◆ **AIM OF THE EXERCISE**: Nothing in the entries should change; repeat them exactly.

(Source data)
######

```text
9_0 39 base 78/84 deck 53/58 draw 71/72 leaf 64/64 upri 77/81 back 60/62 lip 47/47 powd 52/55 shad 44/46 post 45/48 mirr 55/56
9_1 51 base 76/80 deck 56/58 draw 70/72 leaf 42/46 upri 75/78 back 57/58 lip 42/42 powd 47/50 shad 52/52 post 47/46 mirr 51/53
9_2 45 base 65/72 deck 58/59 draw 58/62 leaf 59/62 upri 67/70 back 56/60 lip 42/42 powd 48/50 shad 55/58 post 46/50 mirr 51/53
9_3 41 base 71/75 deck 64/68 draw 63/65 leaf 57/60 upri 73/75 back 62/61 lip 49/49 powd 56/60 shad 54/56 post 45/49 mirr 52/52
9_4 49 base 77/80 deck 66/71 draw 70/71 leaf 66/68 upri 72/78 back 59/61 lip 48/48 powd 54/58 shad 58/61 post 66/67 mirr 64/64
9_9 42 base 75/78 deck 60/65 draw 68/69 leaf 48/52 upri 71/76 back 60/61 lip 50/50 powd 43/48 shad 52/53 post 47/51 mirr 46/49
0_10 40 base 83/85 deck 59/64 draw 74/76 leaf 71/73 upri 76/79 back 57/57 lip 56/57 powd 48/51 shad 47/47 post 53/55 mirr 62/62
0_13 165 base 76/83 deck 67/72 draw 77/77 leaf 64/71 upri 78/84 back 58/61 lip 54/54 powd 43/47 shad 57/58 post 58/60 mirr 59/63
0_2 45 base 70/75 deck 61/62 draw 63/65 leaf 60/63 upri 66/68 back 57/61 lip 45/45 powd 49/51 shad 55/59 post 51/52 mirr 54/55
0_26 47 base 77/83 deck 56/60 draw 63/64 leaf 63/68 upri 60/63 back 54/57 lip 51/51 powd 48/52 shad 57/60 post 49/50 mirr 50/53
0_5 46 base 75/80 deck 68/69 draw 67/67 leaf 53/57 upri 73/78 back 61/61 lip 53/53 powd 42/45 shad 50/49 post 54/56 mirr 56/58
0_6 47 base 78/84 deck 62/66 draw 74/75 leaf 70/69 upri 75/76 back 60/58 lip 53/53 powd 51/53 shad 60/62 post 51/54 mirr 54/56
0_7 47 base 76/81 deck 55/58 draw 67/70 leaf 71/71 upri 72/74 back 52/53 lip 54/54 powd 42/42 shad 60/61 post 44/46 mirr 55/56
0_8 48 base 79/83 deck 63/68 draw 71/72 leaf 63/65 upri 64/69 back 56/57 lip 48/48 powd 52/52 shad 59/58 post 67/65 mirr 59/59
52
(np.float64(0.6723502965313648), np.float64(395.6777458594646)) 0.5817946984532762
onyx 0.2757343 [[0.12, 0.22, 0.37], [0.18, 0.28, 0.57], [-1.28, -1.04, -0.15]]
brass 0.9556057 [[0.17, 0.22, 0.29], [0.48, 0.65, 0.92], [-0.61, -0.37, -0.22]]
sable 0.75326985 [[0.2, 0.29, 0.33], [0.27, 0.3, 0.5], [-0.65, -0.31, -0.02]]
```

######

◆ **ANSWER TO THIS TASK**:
```text
9_0 39 base 78/84 deck 53/58 draw 71/72 leaf 64/64 upri 77/81 back 60/62 lip 47/47 powd 52/55 shad 44/46 post 45/48 mirr 55/56
9_1 51 base 76/80 deck 56/58 draw 70/72 leaf 42/46 upri 75/78 back 57/58 lip 42/42 powd 47/50 shad 52/52 post 47/46 mirr 51/53
9_2 45 base 65/72 deck 58/59 draw 58/62 leaf 59/62 upri 67/70 back 56/60 lip 42/42 powd 48/50 shad 55/58 post 46/50 mirr 51/53
9_3 41 base 71/75 deck 64/68 draw 63/65 leaf 57/60 upri 73/75 back 62/61 lip 49/49 powd 56/60 shad 54/56 post 45/49 mirr 52/52
9_4 49 base 77/80 deck 66/71 draw 70/71 leaf 66/68 upri 72/78 back 59/61 lip 48/48 powd 54/58 shad 58/61 post 66/67 mirr 64/64
9_9 42 base 75/78 deck 60/65 draw 68/69 leaf 48/52 upri 71/76 back 60/61 lip 50/50 powd 43/48 shad 52/53 post 47/51 mirr 46/49
0_10 40 base 83/85 deck 59/64 draw 74/76 leaf 71/73 upri 76/79 back 57/57 lip 56/57 powd 48/51 shad 47/47 post 53/55 mirr 62/62
0_13 165 base 76/83 deck 67/72 draw 77/77 leaf 64/71 upri 78/84 back 58/61 lip 54/54 powd 43/47 shad 57/58 post 58/60 mirr 59/63
0_2 45 base 70/75 deck 61/62 draw 63/65 leaf 60/63 upri 66/68 back 57/61 lip 45/45 powd 49/51 shad 55/59 post 51/52 mirr 54/55
0_26 47 base 77/83 deck 56/60 draw 63/64 leaf 63/68 upri 60/63 back 54/57 lip 51/51 powd 48/52 shad 57/60 post 49/50 mirr 50/53
0_5 46 base 75/80 deck 68/69 draw 67/67 leaf 53/57 upri 73/78 back 61/61 lip 53/53 powd 42/45 shad 50/49 post 54/56 mirr 56/58
0_6 47 base 78/84 deck 62/66 draw 74/75 leaf 70/69 upri 75/76 back 60/58 lip 53/53 powd 51/53 shad 60/62 post 51/54 mirr 54/56
0_7 47 base 76/81 deck 55/58 draw 67/70 leaf 71/71 upri 72/74 back 52/53 lip 54/54 powd 42/42 shad 60/61 post 44/46 mirr 55/56
0_8 48 base 79/83 deck 63/68 draw 71/72 leaf 63/65 upri 64/69 back 56/57 lip 48/48 powd 52/52 shad 59/58 post 67/65 mirr 59/59
52
(np.float64(0.6723502965313648), np.float64(395.6777458594646)) 0.5817946984532762
onyx 0.2757343 [[0.12, 0.22, 0.37], [0.18, 0.28, 0.57], [-1.28, -1.04, -0.15]]
brass 0.9556057 [[0.17, 0.22, 0.29], [0.48, 0.65, 0.92], [-0.61, -0.37, -0.22]]
sable 0.75326985 [[0.2, 0.29, 0.33], [0.27, 0.3, 0.5], [-0.65, -0.31, -0.02]]
```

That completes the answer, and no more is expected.